It's the season for filing your 2014 tax return - and time to know how the tax laws have changed for 2015. Knowing what's new now can save you lots of money, and possibly a lot grief, in the long run.
Here's a one-stop shop for tax-code changes to be aware of. Forbes.com lays out some easy-to-read tables showing the 2015 tax rates on incomes for individuals, married couples, trusts, and so forth. The page is one of the handiest out there, with summaries of changes such as new higher personal exemptions and standard deductions, and limits on itemized deductions for high earners. Also find updates on education credits, student-loan deductions, flexible spending accounts.
If you are age 50 or over and can contribute to a 401(k) plan at work, the amount of money you can sock away in that retirement account has jumped to a whopping $24,000 - assuming you can spare that kind of dough. That's $6,000 more than the limit for workers under age 50, the difference being considered a "catch-up contribution," notes this post at Investopedia.com. It says income limits have risen in 2015 for those who contribute to IRA accounts, but a strict rule is now in force to limit rollovers among IRA accounts.
The IRS keeps up a stream of announcements meant to steer taxpayers in the right direction through the year, as well as during the tax season. The agency's "Latest News" page warns us "to be on the lookout for unscrupulous tax return preparers pushing inflated tax refund claims. Taxpayers should be wary of anyone who asks them to sign a blank return, promises a big refund before looking at their records, or charges fees based on a percentage of the refund." The IRS continues to urge vigilance on identity theft, and other scams, and issues reminders about changes for the 2015 tax year.

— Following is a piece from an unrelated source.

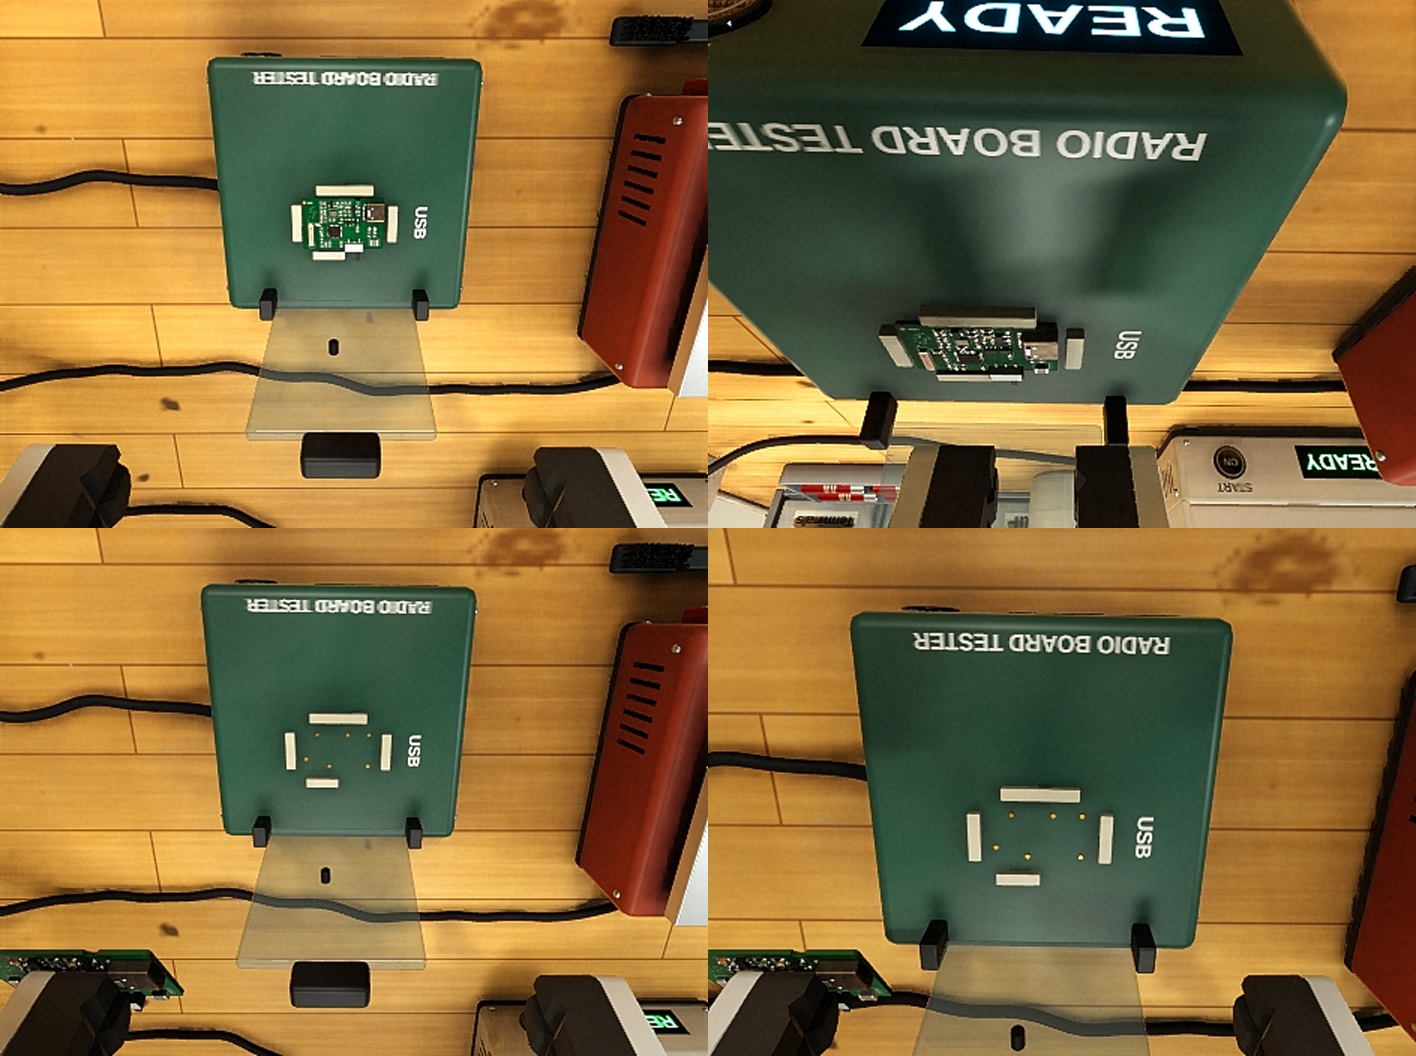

Find a list of the "weirdest deductions" under the tax code at the Christian Science Monitor, as part of an article on the current tax season. For example, some indigenous Alaskans can deduct whale-hunting expenses. And the post reports this surprise: "A clarinet and lessons can be considered tax deductible if a doctor has recommended playing the instrument as a method of correcting an overbite." The Monitor also notes that as of now the Treasury Department considers cryptocurrencies such as bitcoin as a tradable good, not a currency. That means the IRS wants you to declare its market value for tax purposes.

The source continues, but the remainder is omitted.